Conseggio pe-o patrimònio linguistico ligure

Conseggio ligure

Radici della lingua ligure

Presentazione a cura di Alessandro Guasoni

Della lingua ligure prima della conquista romana si sa poco o niente, quel poco lo si suppone dalla toponomastica – come la famosa desinenza in -asko/a di molti nomi di luogo, che starebbe a significare «casa» – e da qualche rara testimonianza di autori classici, come saliunka, «specie di valeriana», e sigynnai, «mercanti». Nemmeno si può desumere molto dalle scritte – in caratteri derivati dall’etrusco – sulle statue-stele della Lunigiana, a parte qualche nome come, su di una di queste, la parola «Mezunemushus», al cui proposito sono state fatte molte ipotesi.
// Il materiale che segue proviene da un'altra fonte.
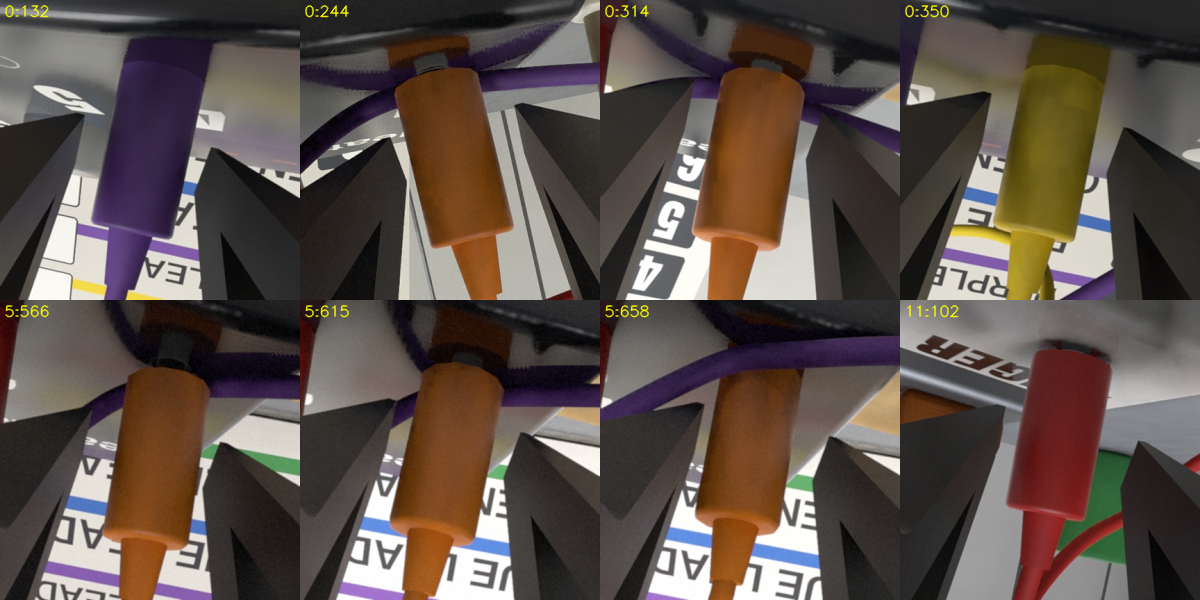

Invece, il primo documento dove si può notare la presenza di termini in volgare ligure, in un contesto latino, è il Testamento di Raimondo Pictenado del 1156, seguito dopo qualche anno dalla Dichiarazione di Paxia (1178-82) a Savona, due elenchi di oggetti in cui si riconoscono, sotto la forma latinizzante, i nomi liguri originari. Già a quei tempi si possono osservare le caratteristiche di una grafia che sono continuate fino ad oggi; «x» per fricativa palatale sonora: rexentar mod. «ruxentâ», «ç» per la affricata palatale sorda: lençoles mod. «lençeu» e altre simili.

In seguito, bisogna attendere il 1269 per avere la prima attestazione di antico genovese in uno scritto pubblico, sulla lapide tombale dei due fratelli Simonetta e Percivalle Lercari, trovata nel 1873 a S. Giovanni di Pré, che adesso è possibile vedere nel Museo di S. Agostino, e che dice:

† M°cc°1°viiii ad dies xvi
agusti ante te
rcia transieru
nt de hoc seculo domin
a Simoneta et Pre
civarius Lercarius eius
frater que anime in pace re
quiescant ante Deun amen.
Tu qi qui ne trovi, per De no ne movi

Traduzione italiana

Addì 16 agosto 1269 prima dell’ora terza lasciarono questo mondo la signora Simonetta e suo fratello Percivalle Lercaro, che le loro anime riposino in pace davanti a Dio amen. «Tu che qui ci trovi, in nome di Dio non ci muovere»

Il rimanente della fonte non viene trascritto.